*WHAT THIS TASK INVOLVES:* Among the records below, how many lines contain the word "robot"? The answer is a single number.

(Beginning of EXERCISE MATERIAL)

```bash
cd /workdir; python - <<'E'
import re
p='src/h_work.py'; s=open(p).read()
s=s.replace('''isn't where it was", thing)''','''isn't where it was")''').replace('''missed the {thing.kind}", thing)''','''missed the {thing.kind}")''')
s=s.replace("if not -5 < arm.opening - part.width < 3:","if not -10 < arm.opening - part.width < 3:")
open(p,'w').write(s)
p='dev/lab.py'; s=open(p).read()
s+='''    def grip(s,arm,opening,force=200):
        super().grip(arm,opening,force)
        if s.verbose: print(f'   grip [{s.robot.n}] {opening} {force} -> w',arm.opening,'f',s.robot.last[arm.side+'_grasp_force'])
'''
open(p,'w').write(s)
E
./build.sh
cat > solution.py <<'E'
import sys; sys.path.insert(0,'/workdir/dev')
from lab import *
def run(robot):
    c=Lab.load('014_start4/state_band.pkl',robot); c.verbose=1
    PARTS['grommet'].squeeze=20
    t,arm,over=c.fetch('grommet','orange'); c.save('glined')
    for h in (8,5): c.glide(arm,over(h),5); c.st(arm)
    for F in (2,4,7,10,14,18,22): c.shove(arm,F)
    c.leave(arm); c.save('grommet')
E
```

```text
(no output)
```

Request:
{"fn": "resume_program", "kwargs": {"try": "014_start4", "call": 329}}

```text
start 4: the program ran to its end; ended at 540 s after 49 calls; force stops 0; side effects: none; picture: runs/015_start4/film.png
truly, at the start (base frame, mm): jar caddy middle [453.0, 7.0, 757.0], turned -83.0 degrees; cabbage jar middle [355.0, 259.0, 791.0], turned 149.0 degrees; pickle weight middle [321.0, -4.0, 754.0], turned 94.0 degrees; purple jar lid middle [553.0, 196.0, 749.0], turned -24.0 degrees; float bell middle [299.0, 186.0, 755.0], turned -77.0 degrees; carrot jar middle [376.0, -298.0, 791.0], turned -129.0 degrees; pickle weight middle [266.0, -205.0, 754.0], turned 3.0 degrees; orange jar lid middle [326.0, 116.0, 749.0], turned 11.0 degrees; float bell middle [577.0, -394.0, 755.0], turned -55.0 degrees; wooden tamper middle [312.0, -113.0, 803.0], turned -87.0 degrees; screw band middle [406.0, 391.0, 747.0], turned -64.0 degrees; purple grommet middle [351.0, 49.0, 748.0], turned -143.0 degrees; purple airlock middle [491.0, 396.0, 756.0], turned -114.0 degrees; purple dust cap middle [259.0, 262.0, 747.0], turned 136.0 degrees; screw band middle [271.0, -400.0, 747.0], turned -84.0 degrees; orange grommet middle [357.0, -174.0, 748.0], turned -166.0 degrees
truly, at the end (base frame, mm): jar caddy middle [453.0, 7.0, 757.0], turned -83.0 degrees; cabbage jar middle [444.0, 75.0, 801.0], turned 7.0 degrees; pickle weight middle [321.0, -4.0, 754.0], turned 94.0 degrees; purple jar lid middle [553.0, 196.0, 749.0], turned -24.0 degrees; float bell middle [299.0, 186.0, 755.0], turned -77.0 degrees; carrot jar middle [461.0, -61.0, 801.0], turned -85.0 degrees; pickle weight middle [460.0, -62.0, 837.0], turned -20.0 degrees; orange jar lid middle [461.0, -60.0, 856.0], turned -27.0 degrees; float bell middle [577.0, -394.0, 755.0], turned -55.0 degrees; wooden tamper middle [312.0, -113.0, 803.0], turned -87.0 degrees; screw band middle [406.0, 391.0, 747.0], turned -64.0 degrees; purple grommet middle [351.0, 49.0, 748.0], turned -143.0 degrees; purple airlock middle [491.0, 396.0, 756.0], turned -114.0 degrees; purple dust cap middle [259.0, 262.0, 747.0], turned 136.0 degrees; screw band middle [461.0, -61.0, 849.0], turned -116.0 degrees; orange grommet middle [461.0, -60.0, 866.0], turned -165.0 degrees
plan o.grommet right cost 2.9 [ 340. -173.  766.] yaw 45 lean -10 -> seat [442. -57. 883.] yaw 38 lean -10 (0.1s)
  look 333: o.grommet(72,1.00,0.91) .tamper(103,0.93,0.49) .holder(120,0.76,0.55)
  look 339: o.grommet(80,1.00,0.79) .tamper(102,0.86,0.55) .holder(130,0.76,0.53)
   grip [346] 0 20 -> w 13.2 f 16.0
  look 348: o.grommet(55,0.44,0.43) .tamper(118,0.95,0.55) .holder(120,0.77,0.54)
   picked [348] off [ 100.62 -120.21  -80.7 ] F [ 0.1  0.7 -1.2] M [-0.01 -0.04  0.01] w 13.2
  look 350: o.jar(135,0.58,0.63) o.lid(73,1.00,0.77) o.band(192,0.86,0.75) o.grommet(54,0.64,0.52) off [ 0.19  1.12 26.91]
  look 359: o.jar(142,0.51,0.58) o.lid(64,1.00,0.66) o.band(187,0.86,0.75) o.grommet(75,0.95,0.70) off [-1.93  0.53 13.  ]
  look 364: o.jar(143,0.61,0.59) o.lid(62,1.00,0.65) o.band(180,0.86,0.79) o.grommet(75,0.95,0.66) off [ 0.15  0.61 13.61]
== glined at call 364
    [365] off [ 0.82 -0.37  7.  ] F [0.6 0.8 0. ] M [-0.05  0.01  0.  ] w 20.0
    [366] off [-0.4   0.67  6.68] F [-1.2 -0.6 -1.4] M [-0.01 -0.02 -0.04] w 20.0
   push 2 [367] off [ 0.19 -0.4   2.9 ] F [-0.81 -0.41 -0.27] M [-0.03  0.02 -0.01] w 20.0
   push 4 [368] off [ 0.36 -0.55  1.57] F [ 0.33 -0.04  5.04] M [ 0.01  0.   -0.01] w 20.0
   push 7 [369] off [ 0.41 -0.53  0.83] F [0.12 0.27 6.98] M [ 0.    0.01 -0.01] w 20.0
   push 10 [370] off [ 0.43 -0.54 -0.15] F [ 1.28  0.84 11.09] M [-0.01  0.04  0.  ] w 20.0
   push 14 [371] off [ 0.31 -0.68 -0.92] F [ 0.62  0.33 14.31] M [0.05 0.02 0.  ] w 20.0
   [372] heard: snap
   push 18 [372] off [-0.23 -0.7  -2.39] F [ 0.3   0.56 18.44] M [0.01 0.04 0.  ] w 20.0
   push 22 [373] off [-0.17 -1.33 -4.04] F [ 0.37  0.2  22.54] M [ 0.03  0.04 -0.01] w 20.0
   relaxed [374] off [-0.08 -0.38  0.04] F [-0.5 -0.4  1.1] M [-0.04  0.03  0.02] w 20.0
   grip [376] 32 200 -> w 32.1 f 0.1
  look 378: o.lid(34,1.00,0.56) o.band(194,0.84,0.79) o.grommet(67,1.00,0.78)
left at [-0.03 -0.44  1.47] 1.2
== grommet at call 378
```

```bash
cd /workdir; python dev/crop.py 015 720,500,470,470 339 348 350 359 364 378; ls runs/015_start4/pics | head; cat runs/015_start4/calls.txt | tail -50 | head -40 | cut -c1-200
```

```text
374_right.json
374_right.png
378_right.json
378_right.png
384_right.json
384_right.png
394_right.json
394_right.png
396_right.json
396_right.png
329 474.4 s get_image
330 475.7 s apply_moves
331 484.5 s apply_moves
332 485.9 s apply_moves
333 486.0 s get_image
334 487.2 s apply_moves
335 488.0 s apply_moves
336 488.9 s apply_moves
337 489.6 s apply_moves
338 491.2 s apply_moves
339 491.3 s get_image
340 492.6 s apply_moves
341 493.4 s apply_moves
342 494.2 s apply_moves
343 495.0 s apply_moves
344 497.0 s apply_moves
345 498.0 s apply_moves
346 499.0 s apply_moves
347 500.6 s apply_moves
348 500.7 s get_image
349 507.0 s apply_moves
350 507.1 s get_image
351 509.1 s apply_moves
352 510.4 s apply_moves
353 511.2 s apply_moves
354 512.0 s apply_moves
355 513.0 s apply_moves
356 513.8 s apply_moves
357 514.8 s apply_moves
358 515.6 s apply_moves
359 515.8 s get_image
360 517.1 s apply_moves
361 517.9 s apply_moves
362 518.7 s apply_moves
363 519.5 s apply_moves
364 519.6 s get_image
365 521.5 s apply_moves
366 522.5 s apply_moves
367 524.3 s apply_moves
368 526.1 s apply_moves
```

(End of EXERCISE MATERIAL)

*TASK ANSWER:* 3